Pour son dernier film avant sa mort, le réalisateur de Tous les Matins du monde et de Série Noire, habitué au polar, s’essaie au thriller psychologique. Crime d’amour se révèle en deux temps : le rapport trouble entre une businesswoman (Kristin Scott Thomas) et sa subordonné (Ludivine Sagnier), ennemies impliquées dans une guerre froide ; puis une enquête dans laquelle le spectateur a toujours une longueur d’avance et se plaît à observer la matérialisation d’un plan machiavélique ; et accessoirement, un prologue où la méchante novice à la fragilité de façade achève son absorption de sa cruelle adversaire.
La représentation du monde de l’entreprise comme une jungle aseptisée, dans la continuité de l’adaptation de Stupeurs et Tremblements de Nothomb, est l’aspect frappant du film, avec son duel de femmes. Sans aucun affect sinon une haine lointaine et un désir réciproque de domination, elles instrumentalisent la loi au service de leur avidité, maintiennent leurs existences épurées pour mieux étreindre et sentir leur puissance ; ce sont deux monstres froids, toujours liées par leurs besoins (leadership et contrôle), conscientes de cela au point de se donner des astuces entre un coup de poignard, une manipulation criante mais indémontrable et une humiliation publique.

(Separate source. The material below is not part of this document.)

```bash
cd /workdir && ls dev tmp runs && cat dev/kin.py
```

Le seul amour qui soit dans le film, c’est celui du triomphe matériel, de la réussite limpide ; c’est lui qui stimule la haine et la concurrence entre ces deux reflets. L’intérêt du film dans sa seconde partie est aussi terrestre, moins intense ; Sagnier y orchestre son blanchissement après avoir provoqué son inculpation. Pour se débarrasser d’une menace, la précipiter afin de mieux la dompter en sourdine. A ce moment sur le plan technique, Corneau se montre indifférent aux méthodes policières courantes de son époque, pour imposer un polar psychanalytique, au but prévisible mais dont les ressorts et les motivations demeurent obscurs ou ambigus. Grâce à son intrigue alambiquée et ses caractères complexes, Crime d’amour donne au spectateur le plaisir d’un enquêteur égaré et la place du confident omniscient dans l’ombre.